Когда утомленный любовник проснулся, Светки рядом уже не было. На тумбочке — клочок бумаги с нацарапанными корявыми буквами. «Повидаю тетю, вечером ждите». И — неразборчивая подпись.

Страшно болит голова… Перепил, что ли? Сколько раз запрешал себе переступать раз навсегда установленную норму и вот — в очередной раз не удержался… И почему он спит не в своей спальне, а на тахте в комнатушке, предназначенной бывщими хозяевами для прислуги?

Вдруг пелена, затуманившая сознание, рассеялась.

Девчонка,»первоклашка»? Да какая она девчонка — типичная проститутка.
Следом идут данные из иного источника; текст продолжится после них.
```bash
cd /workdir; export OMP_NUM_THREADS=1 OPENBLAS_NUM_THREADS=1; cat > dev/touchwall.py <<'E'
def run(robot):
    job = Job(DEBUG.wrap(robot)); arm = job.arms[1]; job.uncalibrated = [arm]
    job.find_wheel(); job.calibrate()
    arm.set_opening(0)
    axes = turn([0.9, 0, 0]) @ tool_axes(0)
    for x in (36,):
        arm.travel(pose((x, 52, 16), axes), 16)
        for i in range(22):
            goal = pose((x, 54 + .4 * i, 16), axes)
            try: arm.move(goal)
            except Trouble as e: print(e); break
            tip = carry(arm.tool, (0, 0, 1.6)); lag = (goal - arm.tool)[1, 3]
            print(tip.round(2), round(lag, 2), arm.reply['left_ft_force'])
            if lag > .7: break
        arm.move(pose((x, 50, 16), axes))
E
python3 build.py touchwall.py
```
Вспомнил, как Светка обрабатывала его, какие немыслимые позы принимала, доводила до безумия. И он, подталкиваемый мужским желанием, не выдержал — открыл ей адрес тайного особняка… Дурак, трижды дурак!

Пудель спрыгнул с тахты, накинул на себя футболку, натянул тесные джинсы. Звонить в особняк из квартиры не решался — при необходимости пользовался уличным телефоном-автоматом.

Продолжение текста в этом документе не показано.